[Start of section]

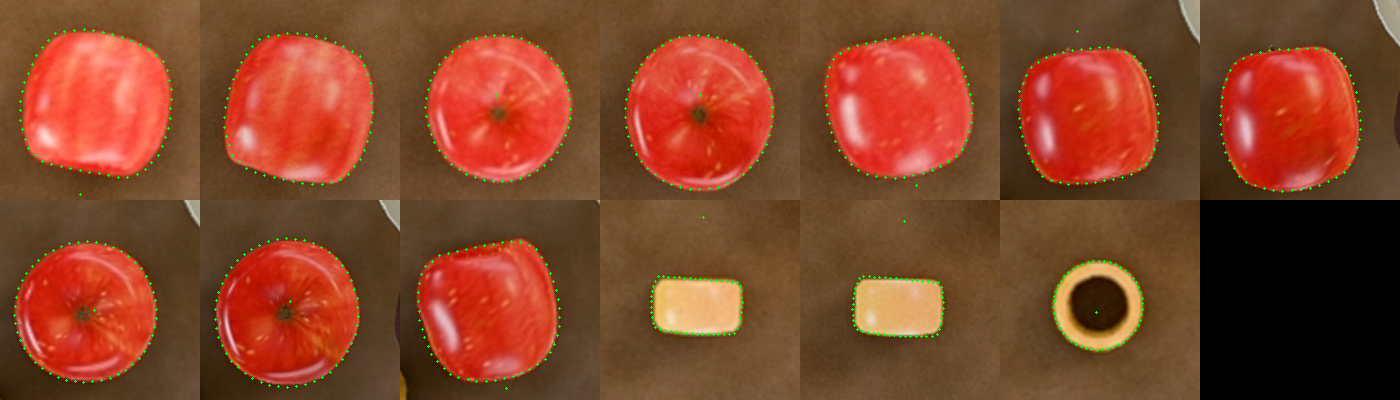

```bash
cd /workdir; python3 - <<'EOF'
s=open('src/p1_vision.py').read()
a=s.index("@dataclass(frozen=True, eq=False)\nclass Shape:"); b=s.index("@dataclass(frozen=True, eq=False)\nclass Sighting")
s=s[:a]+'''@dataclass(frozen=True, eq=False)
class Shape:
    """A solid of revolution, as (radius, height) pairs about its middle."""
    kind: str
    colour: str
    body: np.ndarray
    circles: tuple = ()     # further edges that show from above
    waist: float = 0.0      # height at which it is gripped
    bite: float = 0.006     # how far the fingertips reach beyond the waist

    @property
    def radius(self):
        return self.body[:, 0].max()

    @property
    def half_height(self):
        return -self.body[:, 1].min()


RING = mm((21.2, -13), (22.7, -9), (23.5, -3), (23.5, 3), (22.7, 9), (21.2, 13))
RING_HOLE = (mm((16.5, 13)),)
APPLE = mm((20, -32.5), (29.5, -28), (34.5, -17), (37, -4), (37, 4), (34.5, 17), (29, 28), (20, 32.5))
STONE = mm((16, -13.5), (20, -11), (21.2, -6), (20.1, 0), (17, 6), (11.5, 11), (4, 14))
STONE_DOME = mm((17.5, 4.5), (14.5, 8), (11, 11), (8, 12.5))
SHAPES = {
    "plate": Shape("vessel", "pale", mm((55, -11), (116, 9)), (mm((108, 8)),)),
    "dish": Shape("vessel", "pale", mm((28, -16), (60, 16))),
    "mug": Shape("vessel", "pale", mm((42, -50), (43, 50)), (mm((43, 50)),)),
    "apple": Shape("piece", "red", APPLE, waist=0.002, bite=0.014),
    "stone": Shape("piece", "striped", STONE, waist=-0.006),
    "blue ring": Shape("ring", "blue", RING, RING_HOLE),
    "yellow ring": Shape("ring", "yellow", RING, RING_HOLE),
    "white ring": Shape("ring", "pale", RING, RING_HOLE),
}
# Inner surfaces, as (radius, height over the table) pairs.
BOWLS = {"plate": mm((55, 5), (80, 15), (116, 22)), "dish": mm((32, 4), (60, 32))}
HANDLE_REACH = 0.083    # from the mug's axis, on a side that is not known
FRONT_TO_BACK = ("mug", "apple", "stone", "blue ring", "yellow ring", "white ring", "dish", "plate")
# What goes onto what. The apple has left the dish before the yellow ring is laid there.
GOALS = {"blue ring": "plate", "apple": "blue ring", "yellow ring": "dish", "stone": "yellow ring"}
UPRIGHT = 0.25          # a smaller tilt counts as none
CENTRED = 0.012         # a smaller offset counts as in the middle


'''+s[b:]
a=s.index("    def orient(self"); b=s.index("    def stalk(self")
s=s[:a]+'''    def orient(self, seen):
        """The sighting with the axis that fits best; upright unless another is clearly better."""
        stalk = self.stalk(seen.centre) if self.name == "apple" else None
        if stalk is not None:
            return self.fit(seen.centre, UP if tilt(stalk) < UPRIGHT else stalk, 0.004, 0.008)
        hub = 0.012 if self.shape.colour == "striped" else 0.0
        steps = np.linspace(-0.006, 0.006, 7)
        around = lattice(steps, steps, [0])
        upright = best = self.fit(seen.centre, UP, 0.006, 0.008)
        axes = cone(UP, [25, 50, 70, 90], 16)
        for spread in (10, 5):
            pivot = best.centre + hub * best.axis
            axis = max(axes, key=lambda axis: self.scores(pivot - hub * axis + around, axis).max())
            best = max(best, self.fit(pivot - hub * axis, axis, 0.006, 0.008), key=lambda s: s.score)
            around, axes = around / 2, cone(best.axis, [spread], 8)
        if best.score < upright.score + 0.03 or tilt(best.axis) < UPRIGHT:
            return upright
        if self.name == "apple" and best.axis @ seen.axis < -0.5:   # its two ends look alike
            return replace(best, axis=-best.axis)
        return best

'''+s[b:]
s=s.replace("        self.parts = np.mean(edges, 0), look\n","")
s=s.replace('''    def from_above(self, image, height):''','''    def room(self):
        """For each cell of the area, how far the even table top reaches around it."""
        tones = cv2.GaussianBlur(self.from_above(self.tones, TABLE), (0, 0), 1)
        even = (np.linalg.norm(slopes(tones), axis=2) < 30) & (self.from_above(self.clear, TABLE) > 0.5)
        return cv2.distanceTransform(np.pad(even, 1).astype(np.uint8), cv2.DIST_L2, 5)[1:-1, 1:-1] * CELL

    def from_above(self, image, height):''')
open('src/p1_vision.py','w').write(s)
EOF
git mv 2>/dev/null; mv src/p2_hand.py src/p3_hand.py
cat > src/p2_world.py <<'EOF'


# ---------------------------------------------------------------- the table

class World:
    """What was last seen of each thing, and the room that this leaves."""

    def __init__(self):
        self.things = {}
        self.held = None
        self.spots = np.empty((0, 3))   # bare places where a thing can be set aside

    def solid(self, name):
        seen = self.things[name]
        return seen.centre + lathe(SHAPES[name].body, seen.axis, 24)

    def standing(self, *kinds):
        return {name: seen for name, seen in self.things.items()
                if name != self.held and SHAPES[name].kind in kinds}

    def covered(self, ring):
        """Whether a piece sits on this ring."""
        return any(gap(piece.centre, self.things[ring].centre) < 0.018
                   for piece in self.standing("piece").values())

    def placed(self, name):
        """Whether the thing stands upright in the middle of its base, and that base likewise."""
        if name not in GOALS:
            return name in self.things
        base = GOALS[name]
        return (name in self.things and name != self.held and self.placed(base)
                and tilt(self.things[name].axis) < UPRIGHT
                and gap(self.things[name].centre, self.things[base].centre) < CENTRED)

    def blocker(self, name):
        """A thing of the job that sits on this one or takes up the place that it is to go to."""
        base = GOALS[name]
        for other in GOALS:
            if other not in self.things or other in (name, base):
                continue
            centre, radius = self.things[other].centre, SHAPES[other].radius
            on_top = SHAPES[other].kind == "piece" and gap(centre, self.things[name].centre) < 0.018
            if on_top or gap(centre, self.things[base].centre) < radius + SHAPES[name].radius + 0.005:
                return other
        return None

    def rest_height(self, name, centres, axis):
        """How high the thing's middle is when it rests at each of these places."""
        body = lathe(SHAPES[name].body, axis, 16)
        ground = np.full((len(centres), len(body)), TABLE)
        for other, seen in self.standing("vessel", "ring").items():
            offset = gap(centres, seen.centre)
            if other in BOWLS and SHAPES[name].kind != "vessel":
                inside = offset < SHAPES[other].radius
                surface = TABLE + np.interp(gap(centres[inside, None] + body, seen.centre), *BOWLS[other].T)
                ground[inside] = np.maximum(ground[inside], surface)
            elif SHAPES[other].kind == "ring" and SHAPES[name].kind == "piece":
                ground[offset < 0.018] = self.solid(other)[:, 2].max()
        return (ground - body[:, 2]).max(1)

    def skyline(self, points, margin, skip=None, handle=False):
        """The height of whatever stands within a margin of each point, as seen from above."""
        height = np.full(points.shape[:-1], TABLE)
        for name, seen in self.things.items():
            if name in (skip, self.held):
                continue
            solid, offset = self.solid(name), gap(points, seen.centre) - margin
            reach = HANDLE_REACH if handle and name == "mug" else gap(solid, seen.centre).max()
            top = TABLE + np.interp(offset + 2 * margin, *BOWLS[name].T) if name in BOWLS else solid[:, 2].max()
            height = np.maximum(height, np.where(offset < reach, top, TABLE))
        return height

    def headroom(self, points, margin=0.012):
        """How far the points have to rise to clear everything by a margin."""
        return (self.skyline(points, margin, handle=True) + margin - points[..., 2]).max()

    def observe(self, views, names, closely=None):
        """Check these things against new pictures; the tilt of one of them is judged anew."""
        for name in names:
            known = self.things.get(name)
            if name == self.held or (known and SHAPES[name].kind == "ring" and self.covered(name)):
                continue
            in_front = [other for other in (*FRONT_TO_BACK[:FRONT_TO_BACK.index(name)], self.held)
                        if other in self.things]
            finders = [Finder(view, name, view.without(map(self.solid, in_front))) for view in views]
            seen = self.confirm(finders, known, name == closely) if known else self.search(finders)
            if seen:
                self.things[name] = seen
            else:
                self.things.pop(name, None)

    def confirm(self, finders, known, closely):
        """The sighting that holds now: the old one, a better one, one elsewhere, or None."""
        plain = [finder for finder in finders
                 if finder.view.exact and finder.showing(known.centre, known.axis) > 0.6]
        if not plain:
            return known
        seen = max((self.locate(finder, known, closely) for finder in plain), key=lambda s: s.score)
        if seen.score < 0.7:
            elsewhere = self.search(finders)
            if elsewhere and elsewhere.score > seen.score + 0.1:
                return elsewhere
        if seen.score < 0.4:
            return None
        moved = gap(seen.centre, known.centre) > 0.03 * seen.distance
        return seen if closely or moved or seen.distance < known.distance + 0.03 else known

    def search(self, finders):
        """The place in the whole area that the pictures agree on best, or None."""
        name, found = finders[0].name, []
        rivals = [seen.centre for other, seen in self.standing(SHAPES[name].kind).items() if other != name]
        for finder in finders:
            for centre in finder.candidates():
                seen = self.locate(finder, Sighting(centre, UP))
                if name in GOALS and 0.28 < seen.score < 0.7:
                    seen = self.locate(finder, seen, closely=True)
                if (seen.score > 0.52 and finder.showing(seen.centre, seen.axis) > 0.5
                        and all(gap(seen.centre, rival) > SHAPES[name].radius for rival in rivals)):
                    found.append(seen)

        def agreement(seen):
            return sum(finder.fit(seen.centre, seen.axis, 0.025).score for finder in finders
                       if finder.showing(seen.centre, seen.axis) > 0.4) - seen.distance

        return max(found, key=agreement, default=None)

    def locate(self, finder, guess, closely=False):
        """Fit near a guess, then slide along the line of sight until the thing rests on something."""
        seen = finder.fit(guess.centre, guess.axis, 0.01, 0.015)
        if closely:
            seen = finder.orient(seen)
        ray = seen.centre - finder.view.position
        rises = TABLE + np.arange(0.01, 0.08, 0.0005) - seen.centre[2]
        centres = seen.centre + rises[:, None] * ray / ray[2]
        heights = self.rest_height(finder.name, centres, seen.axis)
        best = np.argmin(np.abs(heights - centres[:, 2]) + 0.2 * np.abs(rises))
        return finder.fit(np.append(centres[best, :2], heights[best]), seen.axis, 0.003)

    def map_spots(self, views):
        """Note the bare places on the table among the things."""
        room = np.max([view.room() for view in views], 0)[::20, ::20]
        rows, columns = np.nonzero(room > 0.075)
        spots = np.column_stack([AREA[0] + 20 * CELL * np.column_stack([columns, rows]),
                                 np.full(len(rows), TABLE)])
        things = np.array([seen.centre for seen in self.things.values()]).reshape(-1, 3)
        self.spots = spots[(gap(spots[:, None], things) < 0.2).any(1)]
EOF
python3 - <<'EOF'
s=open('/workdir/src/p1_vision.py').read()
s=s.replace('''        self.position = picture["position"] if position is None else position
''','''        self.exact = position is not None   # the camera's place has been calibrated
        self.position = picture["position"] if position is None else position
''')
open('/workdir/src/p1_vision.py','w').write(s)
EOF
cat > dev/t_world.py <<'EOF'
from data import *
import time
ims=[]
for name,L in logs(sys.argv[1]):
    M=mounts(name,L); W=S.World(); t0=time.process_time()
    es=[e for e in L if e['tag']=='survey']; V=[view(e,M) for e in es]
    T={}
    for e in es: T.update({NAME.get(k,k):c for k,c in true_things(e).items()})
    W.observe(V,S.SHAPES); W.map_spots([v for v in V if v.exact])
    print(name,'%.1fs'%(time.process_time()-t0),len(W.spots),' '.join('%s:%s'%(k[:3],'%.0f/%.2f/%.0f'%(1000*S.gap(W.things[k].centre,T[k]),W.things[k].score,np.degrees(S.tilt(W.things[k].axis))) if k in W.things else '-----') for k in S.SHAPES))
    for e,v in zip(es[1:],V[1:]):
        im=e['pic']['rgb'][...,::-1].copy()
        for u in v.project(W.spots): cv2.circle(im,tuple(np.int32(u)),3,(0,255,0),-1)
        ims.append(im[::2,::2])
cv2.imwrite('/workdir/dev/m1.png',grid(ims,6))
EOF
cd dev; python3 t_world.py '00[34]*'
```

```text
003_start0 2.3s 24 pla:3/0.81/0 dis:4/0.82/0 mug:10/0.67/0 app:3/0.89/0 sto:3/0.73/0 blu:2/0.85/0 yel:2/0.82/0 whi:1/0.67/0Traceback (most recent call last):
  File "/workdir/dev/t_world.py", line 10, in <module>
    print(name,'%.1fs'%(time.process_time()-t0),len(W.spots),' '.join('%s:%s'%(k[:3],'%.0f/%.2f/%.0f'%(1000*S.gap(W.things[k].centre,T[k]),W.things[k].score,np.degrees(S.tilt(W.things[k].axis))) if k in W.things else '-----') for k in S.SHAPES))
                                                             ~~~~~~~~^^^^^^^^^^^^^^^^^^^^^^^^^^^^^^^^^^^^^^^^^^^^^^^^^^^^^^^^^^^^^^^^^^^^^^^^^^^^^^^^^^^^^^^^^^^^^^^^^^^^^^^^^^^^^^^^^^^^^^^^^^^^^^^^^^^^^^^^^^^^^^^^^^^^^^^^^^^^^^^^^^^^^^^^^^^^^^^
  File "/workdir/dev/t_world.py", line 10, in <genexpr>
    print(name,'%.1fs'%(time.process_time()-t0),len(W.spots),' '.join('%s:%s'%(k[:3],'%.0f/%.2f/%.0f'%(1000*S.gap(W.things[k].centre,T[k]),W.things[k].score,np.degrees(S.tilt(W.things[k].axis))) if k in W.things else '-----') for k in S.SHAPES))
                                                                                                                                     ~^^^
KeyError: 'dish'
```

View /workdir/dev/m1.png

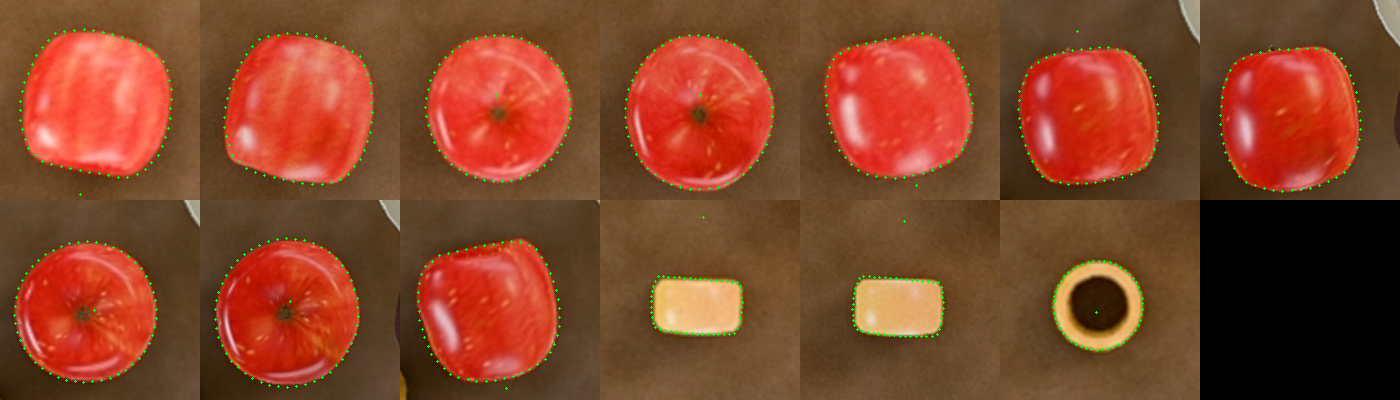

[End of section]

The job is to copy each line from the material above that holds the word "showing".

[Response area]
                 if finder.view.exact and finder.showing(known.centre, known.axis) > 0.6]
                if (seen.score > 0.52 and finder.showing(seen.centre, seen.axis) > 0.5
                       if finder.showing(seen.centre, seen.axis) > 0.4) - seen.distance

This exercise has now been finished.